Les travaux menés par Bazalgette ont également amené d’autres progrès en terme de chantier : il impose des tests de qualité très strict sur ses matériaux, alors que ce procédé était loin d’être la norme à l’époque, il démocratise l’utilisation du ciment de Portland et accorde aux ouvriers une augmentation salariale conséquente après une grève de la part de ces-derniers quelques mois après le début des travaux. Le système d’égouts Nord est achevé en 1865 et le système Sud en 1868, après seulement dix années de travaux. Malgré son avancée technologique et sanitaire, le système conçu par Bazalgette possède toutefois un défaut majeur, celui de rejeter encore les déchets dans la Tamise, polluant ainsi les zones environnantes. Une polémique éclata à ce sujet en 1878, lorsque le bateau Princess Alice fait naufrage non loin du déversoir de Beckton et cause plus de 600 morts, certains affirmant qu’une partie de ces décès n’est pas à imputer à la noyade mais à l’empoisonnement des naufragés par les eaux du fleuve. Dès les années 1880, les déchets solides sont donc séparés des liquides pour être déversés…directement dans la mer du Nord, une situation qui dura plus de 100 ans jusqu’à qu’elle ne soit condamnée par la Cour de Justice de l’Union Européenne en 1998, forçant les Londoniens à mettre enfin en place un système de traitement des déchets digne de ce nom.

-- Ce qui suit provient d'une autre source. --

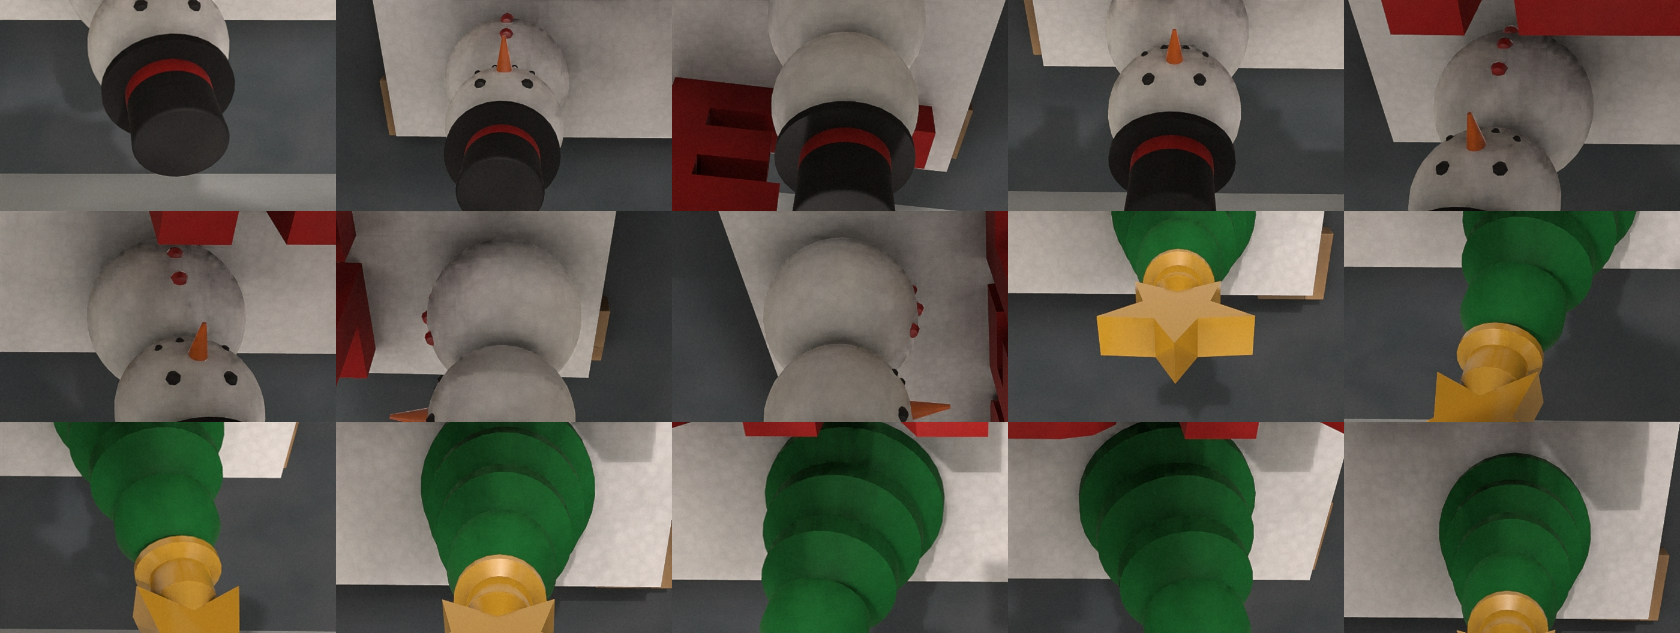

Le grand désastre sur la Tamise : le repêchage des corps après le naufrage du SS Princess Alice. Illustrated London News, 14 septembre 1878.

Les égouts construits grâce à la Grande Puanteur ont en tous cas permis d’améliorer considérablement la situation sanitaire de la capitale britannique et ont permis d’y éradiquer définitivement le choléra. Une seule épidémie se déclara en 1866, mais elle concernait alors une partie de la ville qui n’était pas encore reliée au système imaginé par Bazalgette, et cette occurrence contribua à ancrer l’idée, défendue quinze ans plus tôt par John Snow, que cette épidémie se transmettait bel et bien par l’eau, avant que le scientifique Robert Koch ne parvienne enfin à prouver à l’ensemble de la communauté médicale l’origine bactérienne du choléra en 1884. Quant au système imaginé par Bazalgette, prévu pour supporter une augmentation démographique de 1,5 millions d’habitants, c’est encore lui qui recueille les eaux usagées des Londoniens de nos jours, amélioré par divers aménagements afin de correspondre aux besoins d’une capitale dont la population est aujourd’hui de plus de 8 millions d’habitants.

Claude Monet (1840-1926), La Tamise et le Parlement, 1871, huile sur toile, Londres, National Gallery.